ですので、サイコロでぞろ目が出たらもう一杯無料や、くじで当たりが出たら料理一品サービスなどは、この景品類に当たります。

限度額の規制

そして、この景品類の金額に規制がかかります。

懸賞による取引価額 景品類限度額
最高額 総額
5000円未満 取引価額の20倍 懸賞に係る売り上げ予定総額の2%
5000円以上 10万円 同上

例えば、500円のビールを注文してくれたお客さんに、サイコロのサービスをする場合、懸賞による取引価額は5000円未満であるので、最高額で1万円までの景品類をサービスできることになります。

当たれば、もう一杯ビール無料などの場合は規制に反しません。

しかし、当たれば1万5000円の食事券あげます!というのは規制に反します。

 

上記の表の懸賞に係る売り上げ予定総額とは、サイコロのサービスを実施している期間における対象商品の売上予定総額のことです。

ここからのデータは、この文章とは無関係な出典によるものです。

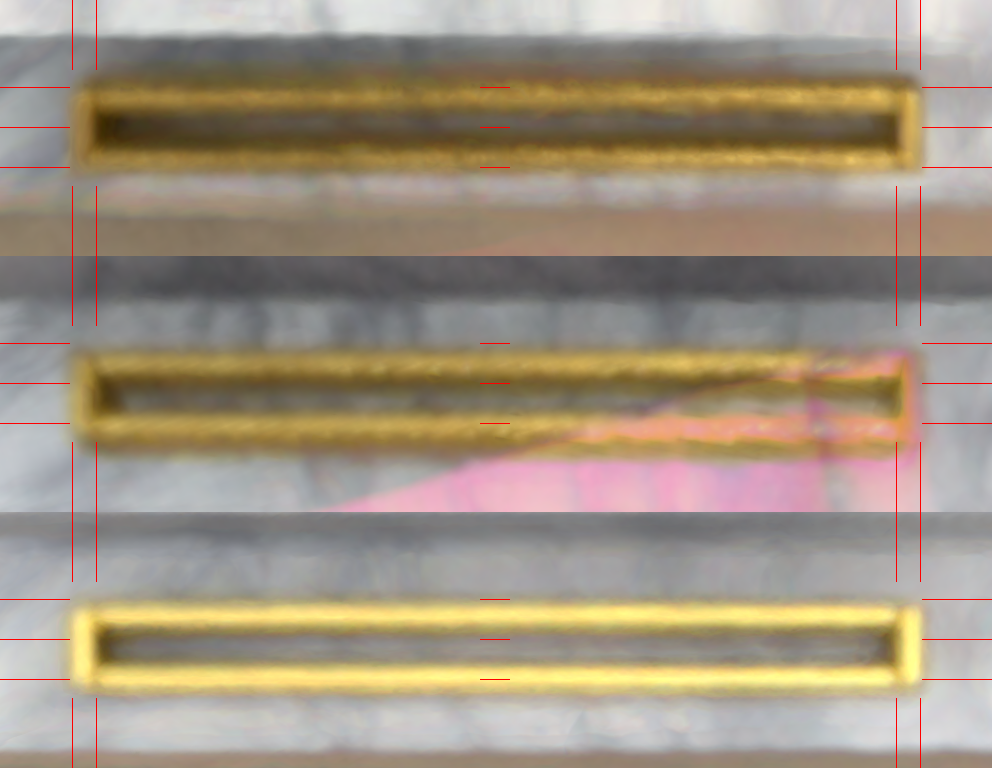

上の例で言えば、ビールの売り上げ予定総額の2%を限度に景品類の額や数を設定できるということです。

規制を設ける理由

消費者庁は、過大な景品に釣られて、質の悪いまたは割高な商品やサービスを購入してしまうと、消費者にとっては良くないこととしています。

また、過大景品による競争によって、事業者が商品そのものの質の向上やサービスの向上をしなくなり、さらに消費者にとって不利益になると捉えています。

サイコロやくじによるサービスなど、景品類を用いて行うサービスは、お客さんにとってもお店にとっても利益になるようにしましょう!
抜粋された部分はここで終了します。